The effect of this attempted reversal, which CMS seeks unlawfully to make retroactive, would substantially eliminate Medicaid net sales of Acthar Gel, and significantly undermine Mallinckrodt’s efforts to continue building on its investment in non-sales and marketing activities of more than $500 million to modernize Acthar Gel – value demonstrated, in part, by positive clinical results for challenging-to-manage sub-populations including, for example, in rheumatoid arthritis. Importantly, the CMS decision risks the availability of the drug for some of America’s poorest and most vulnerable patients.
More broadly, if implemented, this CMS decision could impede Mallinckrodt’s ability to continue its current pace of additional investment of hundreds of millions of dollars in research and development for a pipeline that seeks to benefit often very sick patient populations with some of the fewest treatment options available. The company’s current research and development activities are focused on amyotrophic lateral sclerosis (also known as ALS, or Lou Gehrig’s disease), Duchenne muscular dystrophy, Niemann-Pick disease type C, hepatorenal syndrome type-1 and severe burns, among others.
The context surrounding this matter and the company’s rationale for the action it has taken follow.
Program background
The U.S. Congress established the Medicaid Drug Rebate Program in 1990 to reduce the federal and state costs of most outpatient prescription drugs dispensed to Medicaid patients. In order for manufacturers to help ensure access of eligible patients to those outpatient drugs covered by the Program, manufacturers are required to enter into, and have in effect, a national drug rebate agreement with the government in exchange for state Medicaid coverage of the applicable drug. In turn, a manufacturer provides rebates to the states, which facilitates access to medicine by America’s poorest patient populations.

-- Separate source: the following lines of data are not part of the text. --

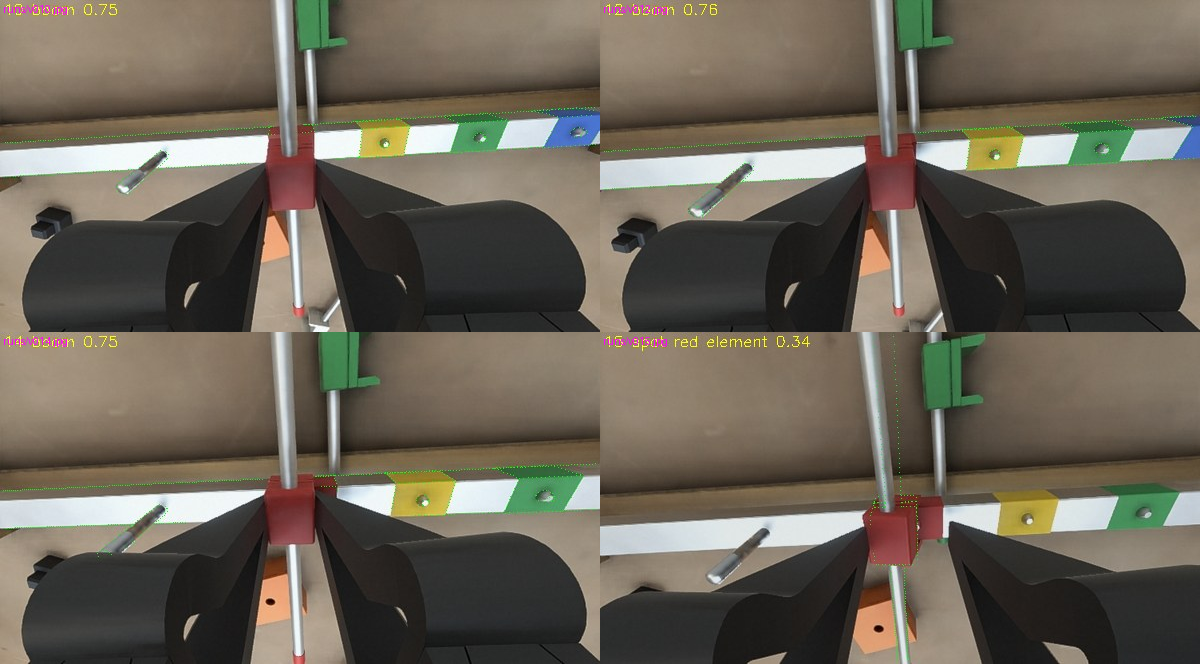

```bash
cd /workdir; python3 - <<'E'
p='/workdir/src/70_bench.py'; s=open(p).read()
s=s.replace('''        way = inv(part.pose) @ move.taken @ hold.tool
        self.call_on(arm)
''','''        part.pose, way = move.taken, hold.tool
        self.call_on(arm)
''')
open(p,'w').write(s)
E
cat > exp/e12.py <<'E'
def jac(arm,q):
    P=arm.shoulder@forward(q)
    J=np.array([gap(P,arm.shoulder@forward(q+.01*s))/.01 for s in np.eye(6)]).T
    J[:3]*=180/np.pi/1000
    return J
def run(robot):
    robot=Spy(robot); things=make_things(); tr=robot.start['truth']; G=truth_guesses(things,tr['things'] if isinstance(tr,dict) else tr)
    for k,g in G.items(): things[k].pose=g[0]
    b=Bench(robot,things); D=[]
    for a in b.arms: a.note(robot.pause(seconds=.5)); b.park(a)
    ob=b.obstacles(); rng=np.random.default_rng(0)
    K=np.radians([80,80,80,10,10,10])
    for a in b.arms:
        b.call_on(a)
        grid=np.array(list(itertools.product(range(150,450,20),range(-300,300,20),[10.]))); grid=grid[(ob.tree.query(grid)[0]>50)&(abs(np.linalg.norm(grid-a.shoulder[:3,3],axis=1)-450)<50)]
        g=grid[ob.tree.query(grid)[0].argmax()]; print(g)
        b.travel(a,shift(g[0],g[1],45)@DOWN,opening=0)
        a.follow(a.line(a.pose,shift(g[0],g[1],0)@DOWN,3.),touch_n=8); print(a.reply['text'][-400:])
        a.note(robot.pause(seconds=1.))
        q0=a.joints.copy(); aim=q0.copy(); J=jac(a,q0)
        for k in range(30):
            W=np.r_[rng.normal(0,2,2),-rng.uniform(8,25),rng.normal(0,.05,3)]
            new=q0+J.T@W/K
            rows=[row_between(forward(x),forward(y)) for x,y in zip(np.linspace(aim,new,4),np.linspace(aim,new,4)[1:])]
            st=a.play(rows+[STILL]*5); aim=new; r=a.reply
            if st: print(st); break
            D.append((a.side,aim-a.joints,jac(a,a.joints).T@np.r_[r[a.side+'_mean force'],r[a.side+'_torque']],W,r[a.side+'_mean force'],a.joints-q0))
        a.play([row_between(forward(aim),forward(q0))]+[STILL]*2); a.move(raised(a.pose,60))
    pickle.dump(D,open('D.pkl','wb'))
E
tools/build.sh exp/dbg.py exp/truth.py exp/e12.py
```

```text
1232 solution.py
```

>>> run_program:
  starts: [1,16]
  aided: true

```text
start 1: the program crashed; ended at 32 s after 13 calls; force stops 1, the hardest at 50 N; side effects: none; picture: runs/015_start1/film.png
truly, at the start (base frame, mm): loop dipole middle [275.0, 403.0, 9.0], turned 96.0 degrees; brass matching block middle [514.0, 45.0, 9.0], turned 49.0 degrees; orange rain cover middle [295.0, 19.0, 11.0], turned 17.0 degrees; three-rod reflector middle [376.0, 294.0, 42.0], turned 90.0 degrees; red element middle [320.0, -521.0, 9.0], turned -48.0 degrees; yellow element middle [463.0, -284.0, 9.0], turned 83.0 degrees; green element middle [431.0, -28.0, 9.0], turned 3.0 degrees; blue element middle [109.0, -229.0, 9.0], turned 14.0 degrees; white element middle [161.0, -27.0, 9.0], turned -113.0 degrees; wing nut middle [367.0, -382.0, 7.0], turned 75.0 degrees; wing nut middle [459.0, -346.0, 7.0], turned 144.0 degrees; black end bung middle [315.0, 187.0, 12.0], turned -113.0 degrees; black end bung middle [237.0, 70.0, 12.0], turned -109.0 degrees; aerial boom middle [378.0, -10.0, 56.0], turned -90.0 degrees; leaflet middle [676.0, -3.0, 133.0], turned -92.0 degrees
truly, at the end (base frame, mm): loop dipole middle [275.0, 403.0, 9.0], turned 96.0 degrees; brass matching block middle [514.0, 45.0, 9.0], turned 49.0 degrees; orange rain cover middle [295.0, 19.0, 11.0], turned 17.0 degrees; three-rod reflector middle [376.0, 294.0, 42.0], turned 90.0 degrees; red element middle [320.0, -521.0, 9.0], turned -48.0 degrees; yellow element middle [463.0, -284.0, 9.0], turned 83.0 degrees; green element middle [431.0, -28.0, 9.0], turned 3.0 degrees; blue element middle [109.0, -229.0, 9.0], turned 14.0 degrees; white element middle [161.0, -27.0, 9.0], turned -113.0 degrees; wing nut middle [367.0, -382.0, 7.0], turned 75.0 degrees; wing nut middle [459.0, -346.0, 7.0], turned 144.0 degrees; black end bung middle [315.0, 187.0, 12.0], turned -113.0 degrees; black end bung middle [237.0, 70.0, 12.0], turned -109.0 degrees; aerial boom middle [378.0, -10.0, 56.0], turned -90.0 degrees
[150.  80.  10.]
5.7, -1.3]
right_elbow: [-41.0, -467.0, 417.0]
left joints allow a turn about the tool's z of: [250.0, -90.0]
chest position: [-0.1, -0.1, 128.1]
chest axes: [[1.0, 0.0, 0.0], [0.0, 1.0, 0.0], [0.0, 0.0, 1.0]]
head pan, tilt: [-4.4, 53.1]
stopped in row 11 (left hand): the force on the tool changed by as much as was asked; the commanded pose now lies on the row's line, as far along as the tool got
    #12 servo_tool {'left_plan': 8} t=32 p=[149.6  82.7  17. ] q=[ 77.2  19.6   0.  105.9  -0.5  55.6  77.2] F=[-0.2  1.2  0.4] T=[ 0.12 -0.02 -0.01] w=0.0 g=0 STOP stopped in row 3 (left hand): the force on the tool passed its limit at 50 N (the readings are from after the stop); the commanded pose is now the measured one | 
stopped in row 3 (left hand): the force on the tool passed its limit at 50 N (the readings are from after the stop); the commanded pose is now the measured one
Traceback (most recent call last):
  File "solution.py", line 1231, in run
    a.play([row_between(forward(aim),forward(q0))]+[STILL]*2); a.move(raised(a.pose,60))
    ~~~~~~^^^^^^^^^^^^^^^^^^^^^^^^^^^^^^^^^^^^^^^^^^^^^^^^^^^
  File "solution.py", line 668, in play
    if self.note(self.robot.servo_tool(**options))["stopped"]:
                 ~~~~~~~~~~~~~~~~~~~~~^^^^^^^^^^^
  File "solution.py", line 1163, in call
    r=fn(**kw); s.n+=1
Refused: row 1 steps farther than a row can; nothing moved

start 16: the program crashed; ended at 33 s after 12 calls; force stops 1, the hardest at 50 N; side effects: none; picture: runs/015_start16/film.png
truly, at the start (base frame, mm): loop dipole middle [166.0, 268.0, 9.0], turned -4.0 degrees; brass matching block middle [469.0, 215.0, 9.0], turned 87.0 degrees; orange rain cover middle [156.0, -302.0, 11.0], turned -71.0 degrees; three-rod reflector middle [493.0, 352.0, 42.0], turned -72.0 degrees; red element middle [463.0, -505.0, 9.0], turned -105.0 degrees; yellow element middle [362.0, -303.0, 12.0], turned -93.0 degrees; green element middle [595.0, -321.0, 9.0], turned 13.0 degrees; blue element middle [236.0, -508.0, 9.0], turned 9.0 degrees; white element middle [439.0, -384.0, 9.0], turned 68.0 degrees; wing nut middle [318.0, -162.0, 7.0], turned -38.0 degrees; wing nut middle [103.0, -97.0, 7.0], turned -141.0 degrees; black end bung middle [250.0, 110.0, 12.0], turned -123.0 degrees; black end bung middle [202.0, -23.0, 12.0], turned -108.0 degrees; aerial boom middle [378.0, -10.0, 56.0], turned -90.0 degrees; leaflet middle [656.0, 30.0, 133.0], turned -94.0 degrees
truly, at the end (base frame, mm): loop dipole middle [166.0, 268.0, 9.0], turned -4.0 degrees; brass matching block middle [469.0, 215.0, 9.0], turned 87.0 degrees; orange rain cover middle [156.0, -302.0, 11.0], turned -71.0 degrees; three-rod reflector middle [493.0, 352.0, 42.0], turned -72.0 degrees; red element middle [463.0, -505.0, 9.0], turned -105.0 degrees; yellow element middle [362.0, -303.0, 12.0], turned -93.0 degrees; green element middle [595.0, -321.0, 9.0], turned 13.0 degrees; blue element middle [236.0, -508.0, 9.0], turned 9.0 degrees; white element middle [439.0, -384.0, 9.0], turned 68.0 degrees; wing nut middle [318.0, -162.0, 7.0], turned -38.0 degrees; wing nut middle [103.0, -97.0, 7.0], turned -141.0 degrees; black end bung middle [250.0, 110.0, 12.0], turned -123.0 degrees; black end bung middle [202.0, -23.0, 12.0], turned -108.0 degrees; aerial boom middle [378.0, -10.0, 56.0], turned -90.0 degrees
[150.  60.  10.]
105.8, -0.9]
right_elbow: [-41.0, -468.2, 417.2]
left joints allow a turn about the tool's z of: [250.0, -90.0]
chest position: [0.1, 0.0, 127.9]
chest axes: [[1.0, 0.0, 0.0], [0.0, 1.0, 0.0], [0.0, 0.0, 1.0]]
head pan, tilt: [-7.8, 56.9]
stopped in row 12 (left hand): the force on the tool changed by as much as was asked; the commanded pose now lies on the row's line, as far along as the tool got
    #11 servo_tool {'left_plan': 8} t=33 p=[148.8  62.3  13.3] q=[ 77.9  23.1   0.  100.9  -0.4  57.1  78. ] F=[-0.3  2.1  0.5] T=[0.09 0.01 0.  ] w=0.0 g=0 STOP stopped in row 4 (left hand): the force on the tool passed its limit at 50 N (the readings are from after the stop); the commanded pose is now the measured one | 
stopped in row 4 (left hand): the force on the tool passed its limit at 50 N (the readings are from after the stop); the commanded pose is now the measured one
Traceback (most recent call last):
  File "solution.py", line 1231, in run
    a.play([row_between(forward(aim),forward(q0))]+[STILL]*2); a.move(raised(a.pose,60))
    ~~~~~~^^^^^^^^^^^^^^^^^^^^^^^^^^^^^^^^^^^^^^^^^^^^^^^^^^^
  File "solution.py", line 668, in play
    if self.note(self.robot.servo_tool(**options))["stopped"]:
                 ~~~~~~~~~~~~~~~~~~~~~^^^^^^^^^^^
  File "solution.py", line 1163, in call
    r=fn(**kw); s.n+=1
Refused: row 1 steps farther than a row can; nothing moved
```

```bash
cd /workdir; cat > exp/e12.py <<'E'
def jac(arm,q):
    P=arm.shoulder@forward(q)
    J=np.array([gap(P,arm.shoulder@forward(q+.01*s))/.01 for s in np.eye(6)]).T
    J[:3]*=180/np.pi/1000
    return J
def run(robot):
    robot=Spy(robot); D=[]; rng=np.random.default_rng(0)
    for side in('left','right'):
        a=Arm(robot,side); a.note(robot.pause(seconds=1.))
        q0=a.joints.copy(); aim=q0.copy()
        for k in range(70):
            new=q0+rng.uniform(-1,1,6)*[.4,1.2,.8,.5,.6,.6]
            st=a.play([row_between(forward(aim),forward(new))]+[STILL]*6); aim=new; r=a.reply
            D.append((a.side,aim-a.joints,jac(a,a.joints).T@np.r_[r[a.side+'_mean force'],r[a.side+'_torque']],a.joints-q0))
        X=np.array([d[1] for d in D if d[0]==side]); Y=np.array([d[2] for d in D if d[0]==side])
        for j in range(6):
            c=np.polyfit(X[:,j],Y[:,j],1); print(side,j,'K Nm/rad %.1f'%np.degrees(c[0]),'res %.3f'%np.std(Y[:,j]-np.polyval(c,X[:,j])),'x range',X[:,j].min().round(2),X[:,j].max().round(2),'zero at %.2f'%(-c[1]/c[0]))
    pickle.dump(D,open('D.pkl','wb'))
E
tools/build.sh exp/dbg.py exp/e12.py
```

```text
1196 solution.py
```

The Medicaid rebate amount is a complex calculation. One crucial component of that calculation is a drug’s “base date AMP,” a baseline measure related to the drug’s price during a statutorily specified window of time. Because the base date AMP is used to calculate Medicaid rebates typically for the entire life of the relevant drug product, it is critically important that it be accurate.
The facts and Mallinckrodt’s arguments in the lawsuit
Based on submission of supportive clinical data, the U.S. Food and Drug Administration (FDA) approved Acthar Gel in 2010 for treatment of a new indication – infantile spasms (IS) – while also reaffirming approval of 18 other Acthar Gel indications and modernizing the label. Upon the basis that Acthar Gel with the IS indication was approved in 2010 under an original New Drug Application (NDA), CMS expressly authorized (twice) in writing in 2012 the establishment of a new “base date AMP” for Acthar Gel. The new base date AMP took effect at the beginning of 2013 and has been used to calculate Medicaid rebates ever since. For more than three years, Acthar’s previous owner and Mallinckrodt relied on CMS’s written authorization to determine the appropriate calculation for Acthar Medicaid rebates, which CMS readily accepted and approved. Not until 2016 did CMS raise any issue.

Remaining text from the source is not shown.